Je me distrais d’ailleurs de mes regrets par le spectacle des surprenantes vicissitudes que subit le wagon qui nous porte. Après avoir longé la Delaware, rivière illustrée par Cooper, mais dont les Indiens ont disparu depuis longtemps, nous arrivons devant la Susquehannah, autre fleuve indien, si large en cet endroit qu’aucun pont n’a pu s’y établir ; mais, sans quitter la voie ferrée, nous voici pourtant sur l’eau au moyen d’un monstrueux bac (ferry-boat), qui transporte à la fois notre train et deux autres sur la rive du Maryland. Nous reprenons notre course rapide à peine interrompue, et nous tRaversons de nouvelles forêts, peuplées des campemens et postes militaires de l’armée de l’Union. À Baltimore, voilà qu’on abandonne notre wagon tout seul sur la voie, tandis que le train file sur Harrisburg. Quatre forts chevaux sont attelés, je ne sais comment, et nous devenons omnibus roulant dans les rues de Baltimore, après quoi on nous rattache à un nouveau convoi, et, secoués, ballottés comme en brouette, sur les rails édentés ou déjetés, nous arrivons à Washington à cinq heures du soir.
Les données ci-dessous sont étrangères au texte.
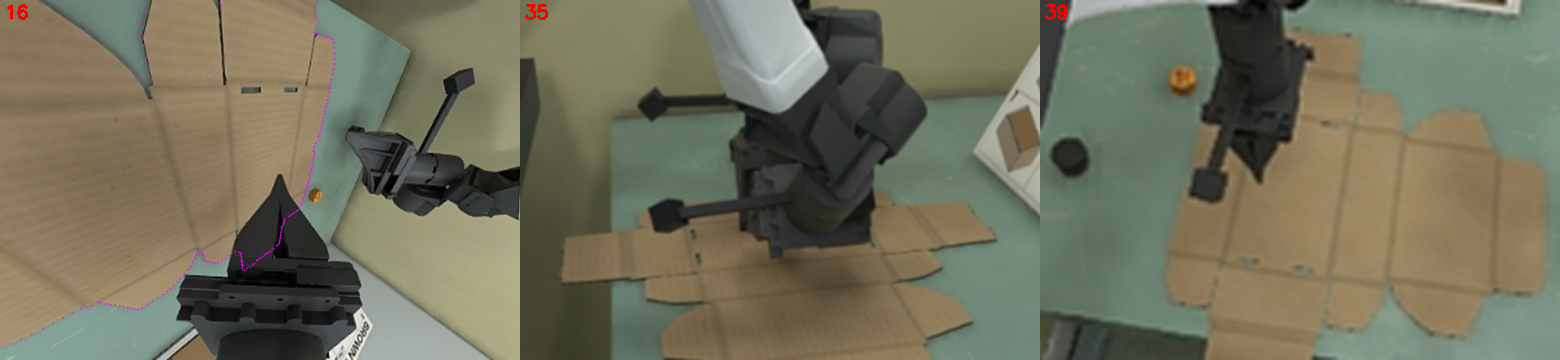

Je ne t’ai rien dit de Baltimore : c’est que nous avons passé vite, j’ai vu des maisons blanches, des esclaves noirs, et des soldats occupés à maintenir la fidélité des habitans à la cause de l’union, car le Maryland, bien que séparé des états du sud par sa position géographique et par le fait des circonstances actuelles, est encore un des états à esclaves dont la position est complexe et perplexe. Il faut aussi qu’avant de te faire entrer dans Washington, je te dise une particularité du voyage : c’est que, tout le long du chemin et dans tous les villages qu’on traverse, de même que dans tous les postes militaires de la forêt, une volée de journaux, de brochures et de lettres partait du convoi avec avertissement de hurras ! La population ou les soldats se jetaient sur ces papiers, épars dans les broussailles, dans l’eau ou sur la voie, avec la rage de gens affamés de nouvelles. J’ignore encore si c’est le service de la poste qui se fait ainsi, ou si c’est un acte d’obligeance fraternelle et patriotique. C’était cela au moins de la part de quelques voyageurs que j’ai vus distribuer ainsi les nouvelles en plein vent.

Ce qui me frappe partout, c’est la soif de journaux qui caractérise l’Américain. Ce moment d’agitation politique ne rend pas le fait exceptionnel, à ce qu’on m’assure. Le journal et la chique, voilà le panem et circenses de l’unioniste, car tu sauras qu’ici on ne consomme le tabac qu’à l’état de boulette continuellement sucée, et dont le résultat est lancé à la volée n’importe sur qui et sur quoi.